If you accumulate 12 or more penalty points within three years, the court must impose a six-month disqualification under the totting-up rules. The only way to avoid this is by making an Exceptional Hardship application.
You must show that a ban would cause consequences beyond the ordinary, such as loss of employment, serious impact on dependants, or difficulties meeting essential medical needs.
Courts apply these rules strictly and expect credible evidence. We specialise in preparing these applications, anticipating prosecutorial challenges, and thinking creatively where needed.
It is illegal to use a hand-held mobile phone or similar device while driving. This covers making calls, texting, or using apps — even if stopped in traffic or at lights. The standard penalty is six points and a £200 fine, which can mean an automatic licence loss for new drivers. In court, fines can be higher and a discretionary ban imposed.
For professional drivers, the consequences are often severe, as many employers and licensing bodies will not allow work to continue once six points are endorsed.
You may be able to defend the allegation if you were handling another object rather than a phone, or if the device was being used entirely hands-free. In rare cases, using a phone to call 999 in an emergency may also provide a defence. Where a conviction cannot be avoided, it may still be possible to argue Exceptional Hardship to prevent a driving ban if the points would take you to 12 or more.
Driving while disqualified is treated as a serious offence because it involves breaching a court order. Penalties can include a further period of disqualification, a substantial fine, community service, or, in more serious or repeat cases, imprisonment.
Cases often arise from roadside stops or cameras, and some drivers are banned in their absence without realising. When sentencing, the court will look at the length of the original ban, the extent and purpose of the driving, and whether there are previous convictions.
Under section 143 of the Road Traffic Act 1988, it is an offence to drive without valid insurance — even if you believed you were covered. Penalties range from a £300 fixed penalty and six points to an unlimited fine, disqualification, and possible vehicle seizure.

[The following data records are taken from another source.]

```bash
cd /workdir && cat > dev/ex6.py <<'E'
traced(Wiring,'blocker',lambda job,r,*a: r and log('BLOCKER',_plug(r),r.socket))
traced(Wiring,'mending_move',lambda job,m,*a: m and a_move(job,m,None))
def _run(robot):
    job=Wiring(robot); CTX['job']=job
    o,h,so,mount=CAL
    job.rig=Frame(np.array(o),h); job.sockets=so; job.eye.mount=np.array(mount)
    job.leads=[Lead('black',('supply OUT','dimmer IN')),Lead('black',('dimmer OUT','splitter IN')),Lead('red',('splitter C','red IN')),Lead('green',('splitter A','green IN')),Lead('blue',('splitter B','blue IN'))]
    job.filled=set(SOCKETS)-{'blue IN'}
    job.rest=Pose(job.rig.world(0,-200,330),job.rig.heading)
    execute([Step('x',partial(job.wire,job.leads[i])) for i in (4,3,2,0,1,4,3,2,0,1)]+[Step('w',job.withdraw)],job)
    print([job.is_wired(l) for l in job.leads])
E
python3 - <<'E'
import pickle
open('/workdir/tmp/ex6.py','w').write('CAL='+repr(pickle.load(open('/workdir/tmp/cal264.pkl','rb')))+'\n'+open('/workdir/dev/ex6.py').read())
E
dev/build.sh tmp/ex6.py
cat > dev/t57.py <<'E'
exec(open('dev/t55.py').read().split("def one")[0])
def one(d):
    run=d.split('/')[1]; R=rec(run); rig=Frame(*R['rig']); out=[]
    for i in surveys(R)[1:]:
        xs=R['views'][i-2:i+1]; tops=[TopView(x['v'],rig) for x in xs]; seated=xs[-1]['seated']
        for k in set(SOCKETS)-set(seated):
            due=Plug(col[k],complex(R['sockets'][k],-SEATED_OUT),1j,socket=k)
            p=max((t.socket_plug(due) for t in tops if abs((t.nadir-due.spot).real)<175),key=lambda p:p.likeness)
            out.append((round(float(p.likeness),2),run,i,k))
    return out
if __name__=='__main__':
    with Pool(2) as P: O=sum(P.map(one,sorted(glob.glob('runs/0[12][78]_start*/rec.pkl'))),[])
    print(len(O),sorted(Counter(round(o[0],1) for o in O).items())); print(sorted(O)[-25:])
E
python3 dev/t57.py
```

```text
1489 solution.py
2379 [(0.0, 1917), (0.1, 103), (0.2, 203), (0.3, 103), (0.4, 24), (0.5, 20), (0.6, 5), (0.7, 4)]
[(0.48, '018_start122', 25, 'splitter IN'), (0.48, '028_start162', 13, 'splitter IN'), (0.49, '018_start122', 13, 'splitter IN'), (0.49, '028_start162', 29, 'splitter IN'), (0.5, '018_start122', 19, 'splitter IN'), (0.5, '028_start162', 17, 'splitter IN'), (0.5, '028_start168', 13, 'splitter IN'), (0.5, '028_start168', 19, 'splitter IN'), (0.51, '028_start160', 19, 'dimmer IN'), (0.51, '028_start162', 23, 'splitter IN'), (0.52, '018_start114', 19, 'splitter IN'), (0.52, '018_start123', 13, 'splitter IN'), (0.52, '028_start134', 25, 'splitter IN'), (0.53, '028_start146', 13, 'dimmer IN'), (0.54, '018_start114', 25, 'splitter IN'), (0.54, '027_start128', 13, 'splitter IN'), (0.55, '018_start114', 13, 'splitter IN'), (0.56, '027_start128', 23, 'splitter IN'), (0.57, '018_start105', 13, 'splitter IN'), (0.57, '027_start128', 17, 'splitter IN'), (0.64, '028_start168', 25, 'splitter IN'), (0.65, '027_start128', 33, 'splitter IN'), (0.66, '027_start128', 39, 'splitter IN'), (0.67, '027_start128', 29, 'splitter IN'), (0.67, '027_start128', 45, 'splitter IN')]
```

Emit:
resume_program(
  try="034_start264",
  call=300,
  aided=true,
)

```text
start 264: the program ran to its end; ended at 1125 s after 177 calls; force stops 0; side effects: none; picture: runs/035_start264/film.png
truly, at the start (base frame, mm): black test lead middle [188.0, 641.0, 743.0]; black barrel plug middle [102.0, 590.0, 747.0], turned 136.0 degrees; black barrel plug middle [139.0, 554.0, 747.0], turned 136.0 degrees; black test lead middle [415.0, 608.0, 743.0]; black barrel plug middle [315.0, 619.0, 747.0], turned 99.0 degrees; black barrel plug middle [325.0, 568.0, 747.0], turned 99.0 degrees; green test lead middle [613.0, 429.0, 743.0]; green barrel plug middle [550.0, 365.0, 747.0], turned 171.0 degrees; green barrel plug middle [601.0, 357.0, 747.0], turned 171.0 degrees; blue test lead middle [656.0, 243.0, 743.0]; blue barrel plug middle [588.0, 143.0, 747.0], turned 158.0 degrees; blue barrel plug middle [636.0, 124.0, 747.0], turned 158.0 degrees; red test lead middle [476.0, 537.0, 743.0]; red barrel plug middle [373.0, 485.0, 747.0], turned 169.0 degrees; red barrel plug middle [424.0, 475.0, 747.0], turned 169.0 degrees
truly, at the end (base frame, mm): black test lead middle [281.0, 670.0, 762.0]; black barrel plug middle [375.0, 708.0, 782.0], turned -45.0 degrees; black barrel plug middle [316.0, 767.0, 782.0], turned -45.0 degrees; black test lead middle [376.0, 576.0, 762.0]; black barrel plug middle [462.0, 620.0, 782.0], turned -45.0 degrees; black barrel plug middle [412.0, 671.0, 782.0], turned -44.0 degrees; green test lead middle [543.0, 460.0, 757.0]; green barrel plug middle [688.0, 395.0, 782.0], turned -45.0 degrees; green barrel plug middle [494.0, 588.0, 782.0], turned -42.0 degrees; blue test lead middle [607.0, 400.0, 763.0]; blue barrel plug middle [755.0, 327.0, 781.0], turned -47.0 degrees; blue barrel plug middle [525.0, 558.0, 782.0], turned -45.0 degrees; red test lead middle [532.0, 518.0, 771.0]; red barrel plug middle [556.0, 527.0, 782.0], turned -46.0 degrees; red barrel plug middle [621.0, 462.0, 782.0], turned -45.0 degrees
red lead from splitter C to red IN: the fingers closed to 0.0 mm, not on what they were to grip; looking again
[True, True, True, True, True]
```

A statutory defence may apply if, for example, you were unknowingly driving your employer’s uninsured vehicle. In other cases, the court may accept “special reasons” not to impose points or a ban, such as where you reasonably believed insurance was in place or a policy was cancelled without notice.
If you are involved in an accident that causes damage or injury, the law requires you to stop and give your details. If this cannot be done at the scene, the incident must be reported to the police within 24 hours.
Failing to stop or report is treated seriously. Penalties range from points and a fine to disqualification, and in the most serious cases up to six months’ custody. The sentence depends on factors such as the level of damage or injury, the delay in reporting, and any previous convictions.
Defences may be available — for example, if you were genuinely unaware that an accident had occurred. In other cases, it may be possible to argue “special reasons” to avoid disqualification.